The sword was first identified in the water by the archaeologist Dr. Udi Galili *The finding of the sword may indicate that the natural anchorage where it was found was also used by ships during the Crusader period * The citizen, Shlomi Katzin, handed the sword over to the Antiquities Authority and was awarded a certificate of appreciation for his good citizenship
Shlomi Katzin, a resident of Atlit, snorkeled last Saturday in the Carmel beach area. During the dive, to his surprise, he recognized ancient items on the bottom, which, apparently, were exposed as a result of the activity of the waves and currents, which drove the sand. At the site he saw ancient stone anchors, anchors made of iron, fragments of pottery, and an impressive sword, whose blade is about 1 m long, and whose handle is about 30 cm long.
Fearing theft of the findings or re-covering them in sand due to the activity of the sea currents, the diver officer took the sword with him and left the sea. He showed exemplary citizenship, located the telephone number of the supervisor of the robbery prevention unit in the north, and reported to the Antiquities Authority. The sword was handed over to the state treasury, and an officer received a certificate for his good citizenship.
However, the Antiquities Authority issued a clarification according to which the sword was identified in the water earlier by the maritime archaeologist Dr. Ehud Galili, who previously served as the director of the authority's maritime unit.

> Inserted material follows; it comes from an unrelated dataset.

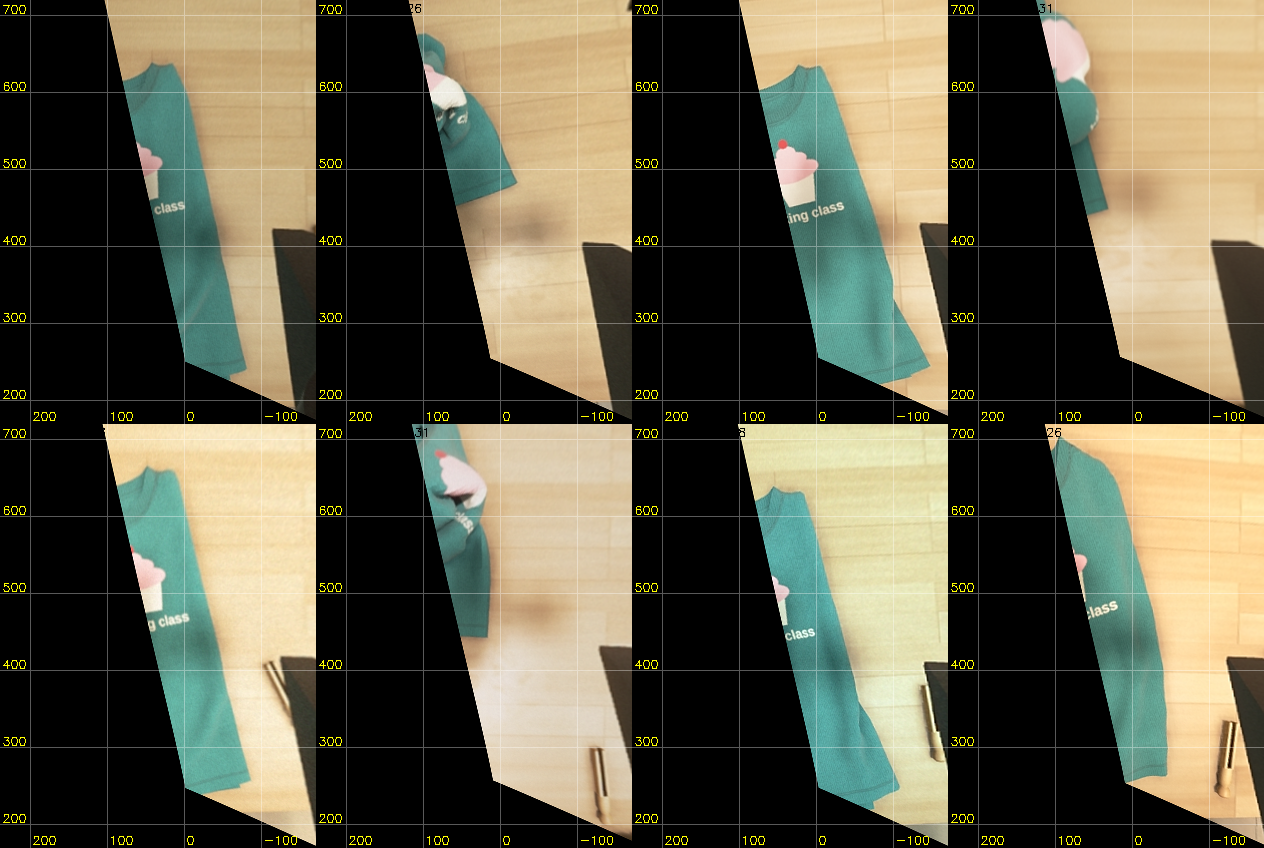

According to Nir Distelfeld, supervisor of the anti-theft unit at the Antiquities Authority, "The sword, which was preserved in perfect condition, is a beautiful and rare find and seems to have belonged to a Crusader knight. It was found covered with a marine clasp but appears to be made of iron. It's exciting to come across such a personal object, which takes you in your imagination 900 years back in time, to another era, of knights, armor and swords."
"On the Carmel coast there are many natural bays, which could have been used as hiding places for ancient ships during a storm, and even larger bays, around which entire settlements and ancient port cities developed, such as Dor and Atlit," he explains Kobi Sharvit, Director of the Maritime Archeology Unit at the Antiquities Authority. "These conditions, throughout the ages, attracted merchant ships, and these, left behind many archaeological traces. The recently found sword is just one of them.”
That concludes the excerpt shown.